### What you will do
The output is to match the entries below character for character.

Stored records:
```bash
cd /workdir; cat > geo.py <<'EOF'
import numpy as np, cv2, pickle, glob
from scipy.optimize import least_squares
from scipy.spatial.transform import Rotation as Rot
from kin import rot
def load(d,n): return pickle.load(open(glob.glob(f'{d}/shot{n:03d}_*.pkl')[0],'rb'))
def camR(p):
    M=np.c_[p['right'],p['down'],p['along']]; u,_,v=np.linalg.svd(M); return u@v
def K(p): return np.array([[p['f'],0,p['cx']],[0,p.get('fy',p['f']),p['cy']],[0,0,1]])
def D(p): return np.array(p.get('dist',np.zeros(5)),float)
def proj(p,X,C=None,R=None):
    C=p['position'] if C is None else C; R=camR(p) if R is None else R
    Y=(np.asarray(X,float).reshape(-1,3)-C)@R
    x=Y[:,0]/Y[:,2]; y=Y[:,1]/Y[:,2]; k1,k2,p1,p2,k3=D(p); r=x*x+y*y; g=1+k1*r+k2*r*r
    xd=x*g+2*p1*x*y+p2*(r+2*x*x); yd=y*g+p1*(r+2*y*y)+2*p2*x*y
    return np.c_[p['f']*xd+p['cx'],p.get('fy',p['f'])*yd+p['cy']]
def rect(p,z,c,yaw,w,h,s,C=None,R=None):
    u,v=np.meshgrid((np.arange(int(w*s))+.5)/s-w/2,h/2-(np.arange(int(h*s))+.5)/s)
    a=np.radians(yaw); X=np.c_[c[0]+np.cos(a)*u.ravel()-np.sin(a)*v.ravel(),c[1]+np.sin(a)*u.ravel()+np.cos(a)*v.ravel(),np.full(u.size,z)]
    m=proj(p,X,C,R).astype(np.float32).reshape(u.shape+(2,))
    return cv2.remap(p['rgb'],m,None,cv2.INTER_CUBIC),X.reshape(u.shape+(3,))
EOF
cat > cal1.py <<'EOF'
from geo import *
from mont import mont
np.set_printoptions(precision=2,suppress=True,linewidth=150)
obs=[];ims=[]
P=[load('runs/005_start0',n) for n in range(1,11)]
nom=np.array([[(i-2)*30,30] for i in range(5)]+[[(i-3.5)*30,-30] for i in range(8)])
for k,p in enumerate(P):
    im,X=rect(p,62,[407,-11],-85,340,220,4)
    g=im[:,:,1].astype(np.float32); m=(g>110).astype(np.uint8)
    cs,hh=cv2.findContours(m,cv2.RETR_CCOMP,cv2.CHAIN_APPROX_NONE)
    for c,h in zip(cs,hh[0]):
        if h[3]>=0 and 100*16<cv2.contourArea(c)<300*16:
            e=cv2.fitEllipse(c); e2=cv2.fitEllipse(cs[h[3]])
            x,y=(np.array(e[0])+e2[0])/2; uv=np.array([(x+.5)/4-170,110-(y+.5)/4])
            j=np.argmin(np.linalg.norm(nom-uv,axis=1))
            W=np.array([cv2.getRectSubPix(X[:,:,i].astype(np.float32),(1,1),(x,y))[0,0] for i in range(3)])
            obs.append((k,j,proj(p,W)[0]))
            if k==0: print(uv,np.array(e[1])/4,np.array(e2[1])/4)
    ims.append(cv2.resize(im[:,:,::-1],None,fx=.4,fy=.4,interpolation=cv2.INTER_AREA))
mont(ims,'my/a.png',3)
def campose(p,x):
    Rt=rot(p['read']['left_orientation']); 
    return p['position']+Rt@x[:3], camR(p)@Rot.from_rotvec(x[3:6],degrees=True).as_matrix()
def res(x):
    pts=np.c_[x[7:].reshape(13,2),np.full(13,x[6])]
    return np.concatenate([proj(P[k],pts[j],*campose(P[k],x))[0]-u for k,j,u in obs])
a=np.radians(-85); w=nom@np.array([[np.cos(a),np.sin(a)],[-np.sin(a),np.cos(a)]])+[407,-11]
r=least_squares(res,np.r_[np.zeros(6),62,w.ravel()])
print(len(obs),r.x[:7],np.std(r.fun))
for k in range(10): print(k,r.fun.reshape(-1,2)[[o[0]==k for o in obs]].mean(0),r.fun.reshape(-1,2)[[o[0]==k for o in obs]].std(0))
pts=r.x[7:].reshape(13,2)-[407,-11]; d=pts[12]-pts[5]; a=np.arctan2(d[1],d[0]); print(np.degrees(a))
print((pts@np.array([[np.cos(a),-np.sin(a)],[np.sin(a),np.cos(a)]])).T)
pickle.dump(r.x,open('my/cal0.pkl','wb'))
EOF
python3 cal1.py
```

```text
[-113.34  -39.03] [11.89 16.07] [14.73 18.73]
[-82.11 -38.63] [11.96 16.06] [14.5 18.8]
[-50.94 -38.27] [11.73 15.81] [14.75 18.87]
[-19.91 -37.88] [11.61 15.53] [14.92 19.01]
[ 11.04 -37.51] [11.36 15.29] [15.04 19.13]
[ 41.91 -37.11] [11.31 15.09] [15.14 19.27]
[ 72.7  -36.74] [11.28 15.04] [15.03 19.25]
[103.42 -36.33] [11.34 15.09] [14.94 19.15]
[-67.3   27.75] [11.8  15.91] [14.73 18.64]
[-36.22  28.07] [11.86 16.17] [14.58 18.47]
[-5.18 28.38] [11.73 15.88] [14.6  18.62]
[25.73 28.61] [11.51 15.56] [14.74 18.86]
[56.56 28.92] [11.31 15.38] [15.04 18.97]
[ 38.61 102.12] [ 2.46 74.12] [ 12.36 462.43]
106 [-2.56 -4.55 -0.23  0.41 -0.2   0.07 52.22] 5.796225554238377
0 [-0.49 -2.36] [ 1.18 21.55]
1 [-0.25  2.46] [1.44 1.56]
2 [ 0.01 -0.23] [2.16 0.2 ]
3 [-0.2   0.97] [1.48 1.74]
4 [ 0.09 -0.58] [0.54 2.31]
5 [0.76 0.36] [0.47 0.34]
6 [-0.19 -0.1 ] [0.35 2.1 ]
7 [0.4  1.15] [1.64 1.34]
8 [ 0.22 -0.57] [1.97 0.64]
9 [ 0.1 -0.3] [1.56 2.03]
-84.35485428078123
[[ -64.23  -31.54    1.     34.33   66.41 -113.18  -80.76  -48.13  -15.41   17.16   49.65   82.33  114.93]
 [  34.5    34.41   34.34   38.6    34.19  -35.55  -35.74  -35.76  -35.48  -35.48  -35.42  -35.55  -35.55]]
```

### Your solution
```bash
cd /workdir; cat > geo.py <<'EOF'
import numpy as np, cv2, pickle, glob
from scipy.optimize import least_squares
from scipy.spatial.transform import Rotation as Rot
from kin import rot
def load(d,n): return pickle.load(open(glob.glob(f'{d}/shot{n:03d}_*.pkl')[0],'rb'))
def camR(p):
    M=np.c_[p['right'],p['down'],p['along']]; u,_,v=np.linalg.svd(M); return u@v
def K(p): return np.array([[p['f'],0,p['cx']],[0,p.get('fy',p['f']),p['cy']],[0,0,1]])
def D(p): return np.array(p.get('dist',np.zeros(5)),float)
def proj(p,X,C=None,R=None):
    C=p['position'] if C is None else C; R=camR(p) if R is None else R
    Y=(np.asarray(X,float).reshape(-1,3)-C)@R
    x=Y[:,0]/Y[:,2]; y=Y[:,1]/Y[:,2]; k1,k2,p1,p2,k3=D(p); r=x*x+y*y; g=1+k1*r+k2*r*r
    xd=x*g+2*p1*x*y+p2*(r+2*x*x); yd=y*g+p1*(r+2*y*y)+2*p2*x*y
    return np.c_[p['f']*xd+p['cx'],p.get('fy',p['f'])*yd+p['cy']]
def rect(p,z,c,yaw,w,h,s,C=None,R=None):
    u,v=np.meshgrid((np.arange(int(w*s))+.5)/s-w/2,h/2-(np.arange(int(h*s))+.5)/s)
    a=np.radians(yaw); X=np.c_[c[0]+np.cos(a)*u.ravel()-np.sin(a)*v.ravel(),c[1]+np.sin(a)*u.ravel()+np.cos(a)*v.ravel(),np.full(u.size,z)]
    m=proj(p,X,C,R).astype(np.float32).reshape(u.shape+(2,))
    return cv2.remap(p['rgb'],m,None,cv2.INTER_CUBIC),X.reshape(u.shape+(3,))
EOF
cat > cal1.py <<'EOF'
from geo import *
from mont import mont
np.set_printoptions(precision=2,suppress=True,linewidth=150)
obs=[];ims=[]
P=[load('runs/005_start0',n) for n in range(1,11)]
nom=np.array([[(i-2)*30,30] for i in range(5)]+[[(i-3.5)*30,-30] for i in range(8)])
for k,p in enumerate(P):
    im,X=rect(p,62,[407,-11],-85,340,220,4)
    g=im[:,:,1].astype(np.float32); m=(g>110).astype(np.uint8)
    cs,hh=cv2.findContours(m,cv2.RETR_CCOMP,cv2.CHAIN_APPROX_NONE)
    for c,h in zip(cs,hh[0]):
        if h[3]>=0 and 100*16<cv2.contourArea(c)<300*16:
            e=cv2.fitEllipse(c); e2=cv2.fitEllipse(cs[h[3]])
            x,y=(np.array(e[0])+e2[0])/2; uv=np.array([(x+.5)/4-170,110-(y+.5)/4])
            j=np.argmin(np.linalg.norm(nom-uv,axis=1))
            W=np.array([cv2.getRectSubPix(X[:,:,i].astype(np.float32),(1,1),(x,y))[0,0] for i in range(3)])
            obs.append((k,j,proj(p,W)[0]))
            if k==0: print(uv,np.array(e[1])/4,np.array(e2[1])/4)
    ims.append(cv2.resize(im[:,:,::-1],None,fx=.4,fy=.4,interpolation=cv2.INTER_AREA))
mont(ims,'my/a.png',3)
def campose(p,x):
    Rt=rot(p['read']['left_orientation']); 
    return p['position']+Rt@x[:3], camR(p)@Rot.from_rotvec(x[3:6],degrees=True).as_matrix()
def res(x):
    pts=np.c_[x[7:].reshape(13,2),np.full(13,x[6])]
    return np.concatenate([proj(P[k],pts[j],*campose(P[k],x))[0]-u for k,j,u in obs])
a=np.radians(-85); w=nom@np.array([[np.cos(a),np.sin(a)],[-np.sin(a),np.cos(a)]])+[407,-11]
r=least_squares(res,np.r_[np.zeros(6),62,w.ravel()])
print(len(obs),r.x[:7],np.std(r.fun))
for k in range(10): print(k,r.fun.reshape(-1,2)[[o[0]==k for o in obs]].mean(0),r.fun.reshape(-1,2)[[o[0]==k for o in obs]].std(0))
pts=r.x[7:].reshape(13,2)-[407,-11]; d=pts[12]-pts[5]; a=np.arctan2(d[1],d[0]); print(np.degrees(a))
print((pts@np.array([[np.cos(a),-np.sin(a)],[np.sin(a),np.cos(a)]])).T)
pickle.dump(r.x,open('my/cal0.pkl','wb'))
EOF
python3 cal1.py
```

```text
[-113.34  -39.03] [11.89 16.07] [14.73 18.73]
[-82.11 -38.63] [11.96 16.06] [14.5 18.8]
[-50.94 -38.27] [11.73 15.81] [14.75 18.87]
[-19.91 -37.88] [11.61 15.53] [14.92 19.01]
[ 11.04 -37.51] [11.36 15.29] [15.04 19.13]
[ 41.91 -37.11] [11.31 15.09] [15.14 19.27]
[ 72.7  -36.74] [11.28 15.04] [15.03 19.25]
[103.42 -36.33] [11.34 15.09] [14.94 19.15]
[-67.3   27.75] [11.8  15.91] [14.73 18.64]
[-36.22  28.07] [11.86 16.17] [14.58 18.47]
[-5.18 28.38] [11.73 15.88] [14.6  18.62]
[25.73 28.61] [11.51 15.56] [14.74 18.86]
[56.56 28.92] [11.31 15.38] [15.04 18.97]
[ 38.61 102.12] [ 2.46 74.12] [ 12.36 462.43]
106 [-2.56 -4.55 -0.23  0.41 -0.2   0.07 52.22] 5.796225554238377
0 [-0.49 -2.36] [ 1.18 21.55]
1 [-0.25  2.46] [1.44 1.56]
2 [ 0.01 -0.23] [2.16 0.2 ]
3 [-0.2   0.97] [1.48 1.74]
4 [ 0.09 -0.58] [0.54 2.31]
5 [0.76 0.36] [0.47 0.34]
6 [-0.19 -0.1 ] [0.35 2.1 ]
7 [0.4  1.15] [1.64 1.34]
8 [ 0.22 -0.57] [1.97 0.64]
9 [ 0.1 -0.3] [1.56 2.03]
-84.35485428078123
[[ -64.23  -31.54    1.     34.33   66.41 -113.18  -80.76  -48.13  -15.41   17.16   49.65   82.33  114.93]
 [  34.5    34.41   34.34   38.6    34.19  -35.55  -35.74  -35.76  -35.48  -35.48  -35.42  -35.55  -35.55]]
```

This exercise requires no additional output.